Microscopic petrology and pore characteristics of silicified segment of Shunnan 4 well in Tazhong area. (a) Euhedral quartz grains are common in the fine-grained limestone. Strong recrystallization led to the formation of fine-grained calcite (plane polarized); (b) and (c) strong silicification and pervasive intergranular spaces between subhedral–euhedral quartz grains (plane polarized); (d) plenty of intergranular pores are partly filled with bitumen (plane polarized). Qtz, Cal, and Bitu indicate quartz, calcite, and bitumen, respectively.
δ30Si (V-NBS28) and δ18O (V-SMOW) values of quartz in silicified carbonates range from 2.1 to 2.7‰ and from 16.5 to 23.5‰, respectively. δ13C (V-PDB) values of secondary calcites (euhedral calcite and macro-crystalline calcite) in silicified carbonates are −2.01‰ (N = 10) and −2.17‰ (N = 3), respectively; their δ18O (VPDB) values are −10.56‰ (N = 10) and −10.30‰ (N = 3), respectively. In addition, the 87Sr/86Sr ratio of the secondary calcite 0.709555 (N = 8).

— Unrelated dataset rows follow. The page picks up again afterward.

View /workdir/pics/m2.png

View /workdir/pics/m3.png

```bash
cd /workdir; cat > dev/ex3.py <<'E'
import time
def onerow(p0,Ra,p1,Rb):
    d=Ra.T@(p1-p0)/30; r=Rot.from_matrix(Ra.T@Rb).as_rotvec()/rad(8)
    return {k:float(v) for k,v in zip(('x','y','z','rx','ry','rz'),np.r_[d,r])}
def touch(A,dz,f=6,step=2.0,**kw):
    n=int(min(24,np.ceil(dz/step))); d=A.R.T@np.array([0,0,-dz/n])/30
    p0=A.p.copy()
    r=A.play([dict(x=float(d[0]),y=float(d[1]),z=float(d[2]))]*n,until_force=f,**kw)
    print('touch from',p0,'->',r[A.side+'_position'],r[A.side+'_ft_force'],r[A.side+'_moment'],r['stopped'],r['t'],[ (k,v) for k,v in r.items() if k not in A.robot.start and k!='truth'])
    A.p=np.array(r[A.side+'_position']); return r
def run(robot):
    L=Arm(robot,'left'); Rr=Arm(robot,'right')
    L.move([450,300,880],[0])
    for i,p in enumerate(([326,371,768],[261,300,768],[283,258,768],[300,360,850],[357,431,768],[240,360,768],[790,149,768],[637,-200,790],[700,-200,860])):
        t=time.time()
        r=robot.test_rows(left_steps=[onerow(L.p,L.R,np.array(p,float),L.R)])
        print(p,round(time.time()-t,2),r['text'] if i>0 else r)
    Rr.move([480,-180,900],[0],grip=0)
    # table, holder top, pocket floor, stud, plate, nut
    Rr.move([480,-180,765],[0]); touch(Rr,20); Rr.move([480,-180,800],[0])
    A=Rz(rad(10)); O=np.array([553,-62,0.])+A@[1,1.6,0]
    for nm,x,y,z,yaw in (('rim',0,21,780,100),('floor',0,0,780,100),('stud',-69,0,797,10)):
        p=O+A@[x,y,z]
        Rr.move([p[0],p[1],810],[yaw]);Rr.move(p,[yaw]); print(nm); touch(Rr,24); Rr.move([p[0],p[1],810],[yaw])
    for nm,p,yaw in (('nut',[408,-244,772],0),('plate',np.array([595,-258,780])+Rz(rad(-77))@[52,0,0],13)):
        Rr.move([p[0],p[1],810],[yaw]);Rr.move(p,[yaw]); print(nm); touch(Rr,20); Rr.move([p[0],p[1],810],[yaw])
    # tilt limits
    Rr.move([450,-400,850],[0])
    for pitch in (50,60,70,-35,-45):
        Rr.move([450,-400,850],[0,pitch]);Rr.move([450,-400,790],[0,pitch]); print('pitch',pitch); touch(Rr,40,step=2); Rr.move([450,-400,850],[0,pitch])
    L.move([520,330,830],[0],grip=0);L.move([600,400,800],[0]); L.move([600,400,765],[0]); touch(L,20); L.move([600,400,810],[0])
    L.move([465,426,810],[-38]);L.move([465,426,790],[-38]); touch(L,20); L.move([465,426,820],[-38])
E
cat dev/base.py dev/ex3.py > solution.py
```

Compared with surrounding rocks (δ18O = 9.82, N = 9; 87Sr/86Sr = 0.708848, N = 4), the calcite is obviously more depleted in δ18O and enriched in 87Sr. Fluid inclusion microthermometric measurements indicate a formation temperature of 150–190°C for the silicified carbonates. Generally, the fluid salinity decreases with the increasing homogenization temperatures.
In spite of similar fluid features and sources, the silicified reservoirs from SN-4 well exhibit characteristics distinctive from the chert reservoir in the Parkland gas field in Canada. It is believed that the SiO2-enriched hot fluids associated with the silicified reservoirs are critically saturated for dolomite and strongly unsaturated for calcite (Packard et al., 2001). In the Tarim Basin, the SiO2-bearing hot fluid was transported upward through NE strike-slip faults. Surrounding rocks were dissolved by the acidic hot fluid and crystalline quartz precipitated. Meanwhile, large amounts of CO2 were released and silicified reservoirs were formed. Twisted positions of strike-slip faults were favorable for the interactions between hot fluids and carbonates, facilitating the formation of silicified reservoirs.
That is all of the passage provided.